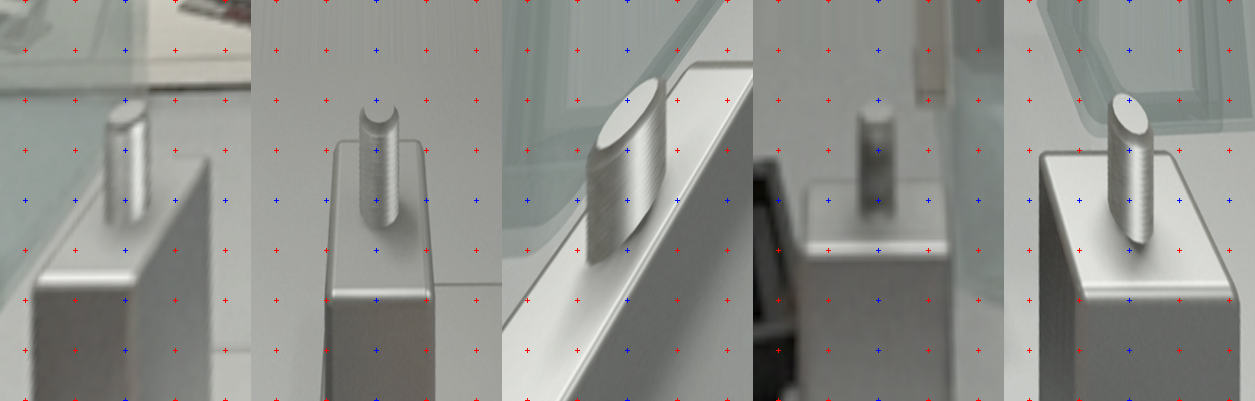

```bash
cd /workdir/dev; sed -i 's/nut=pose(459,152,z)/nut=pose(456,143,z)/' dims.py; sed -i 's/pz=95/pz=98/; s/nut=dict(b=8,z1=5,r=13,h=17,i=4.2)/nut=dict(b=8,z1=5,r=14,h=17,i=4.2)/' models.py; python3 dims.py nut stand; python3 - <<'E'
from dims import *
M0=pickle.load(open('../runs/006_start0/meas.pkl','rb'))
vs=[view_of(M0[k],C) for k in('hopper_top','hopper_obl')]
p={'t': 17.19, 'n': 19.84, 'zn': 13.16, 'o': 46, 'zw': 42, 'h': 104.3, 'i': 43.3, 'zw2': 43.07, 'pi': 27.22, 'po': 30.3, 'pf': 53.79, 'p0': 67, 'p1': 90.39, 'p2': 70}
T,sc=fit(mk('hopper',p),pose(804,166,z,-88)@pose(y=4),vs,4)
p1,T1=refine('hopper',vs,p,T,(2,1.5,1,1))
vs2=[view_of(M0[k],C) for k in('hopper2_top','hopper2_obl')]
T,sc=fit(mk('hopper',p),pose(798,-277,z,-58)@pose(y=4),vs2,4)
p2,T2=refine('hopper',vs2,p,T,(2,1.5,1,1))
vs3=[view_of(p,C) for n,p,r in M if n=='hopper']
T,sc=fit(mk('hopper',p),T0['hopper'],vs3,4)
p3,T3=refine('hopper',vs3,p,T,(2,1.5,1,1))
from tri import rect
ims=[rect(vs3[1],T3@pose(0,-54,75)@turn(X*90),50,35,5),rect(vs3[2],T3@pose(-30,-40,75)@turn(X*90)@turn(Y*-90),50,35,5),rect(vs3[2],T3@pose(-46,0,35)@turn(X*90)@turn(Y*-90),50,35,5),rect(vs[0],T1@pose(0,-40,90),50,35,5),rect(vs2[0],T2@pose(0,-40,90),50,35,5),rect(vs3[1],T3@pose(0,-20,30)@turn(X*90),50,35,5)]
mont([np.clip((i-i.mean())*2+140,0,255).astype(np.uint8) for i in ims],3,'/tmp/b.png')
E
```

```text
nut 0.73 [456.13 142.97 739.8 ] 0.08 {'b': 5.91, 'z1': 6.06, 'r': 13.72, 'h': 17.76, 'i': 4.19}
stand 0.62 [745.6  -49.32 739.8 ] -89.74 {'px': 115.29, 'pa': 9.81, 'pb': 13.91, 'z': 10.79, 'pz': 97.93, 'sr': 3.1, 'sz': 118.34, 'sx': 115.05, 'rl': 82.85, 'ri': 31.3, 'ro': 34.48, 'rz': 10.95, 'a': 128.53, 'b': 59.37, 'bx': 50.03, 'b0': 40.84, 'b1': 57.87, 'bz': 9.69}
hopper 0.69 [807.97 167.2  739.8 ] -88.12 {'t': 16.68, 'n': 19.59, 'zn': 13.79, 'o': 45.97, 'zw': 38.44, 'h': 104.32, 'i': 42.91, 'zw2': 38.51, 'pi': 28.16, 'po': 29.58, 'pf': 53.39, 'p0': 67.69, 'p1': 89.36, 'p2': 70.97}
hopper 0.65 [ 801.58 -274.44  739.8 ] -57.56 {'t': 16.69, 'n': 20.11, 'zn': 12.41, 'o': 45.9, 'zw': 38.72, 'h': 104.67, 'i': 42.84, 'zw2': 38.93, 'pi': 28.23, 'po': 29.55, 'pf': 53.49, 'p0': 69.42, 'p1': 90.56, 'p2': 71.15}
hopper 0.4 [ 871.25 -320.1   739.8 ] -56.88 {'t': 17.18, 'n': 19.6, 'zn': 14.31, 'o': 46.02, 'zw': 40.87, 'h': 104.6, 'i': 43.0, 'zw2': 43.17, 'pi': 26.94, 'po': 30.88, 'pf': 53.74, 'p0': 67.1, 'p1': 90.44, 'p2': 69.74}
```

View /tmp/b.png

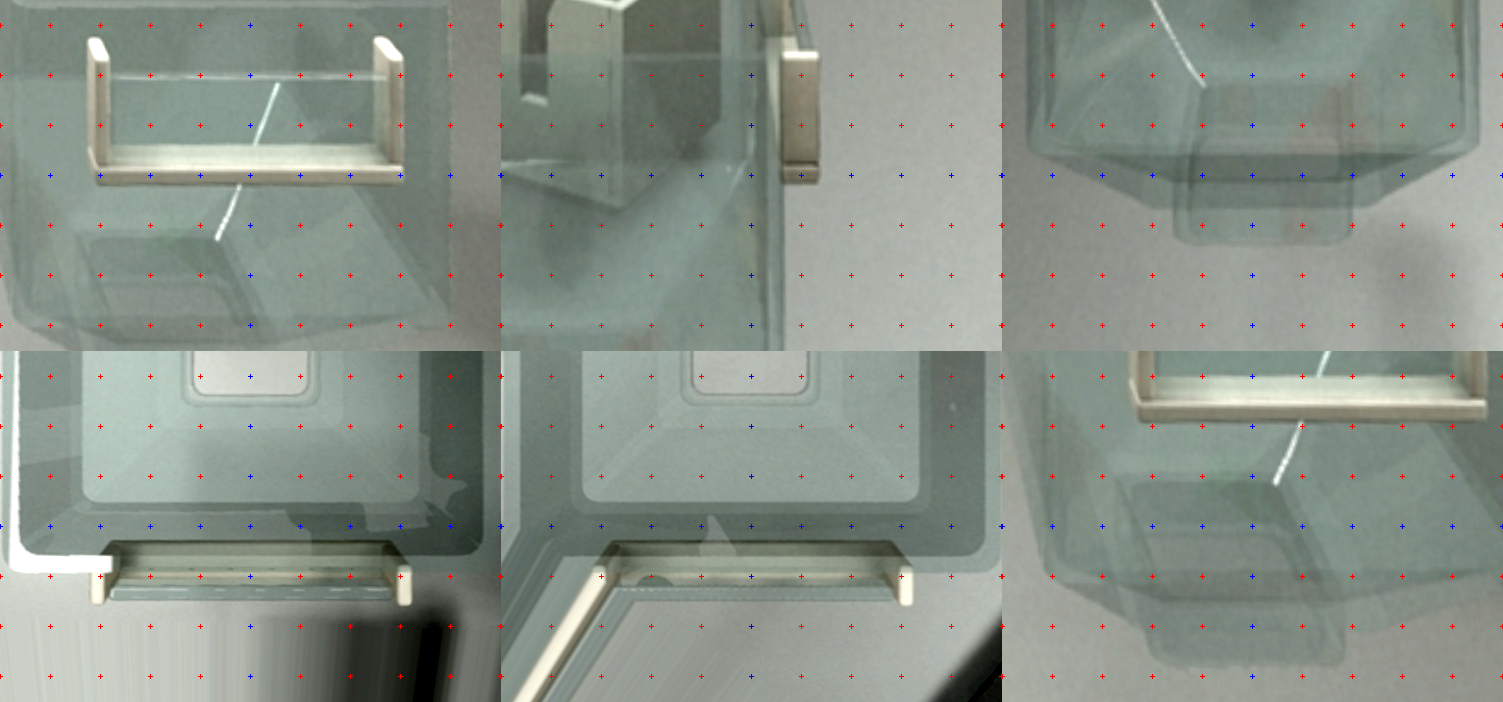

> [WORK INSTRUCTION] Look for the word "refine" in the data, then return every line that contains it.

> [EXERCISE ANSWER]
p1,T1=refine('hopper',vs,p,T,(2,1.5,1,1))
p2,T2=refine('hopper',vs2,p,T,(2,1.5,1,1))
p3,T3=refine('hopper',vs3,p,T,(2,1.5,1,1))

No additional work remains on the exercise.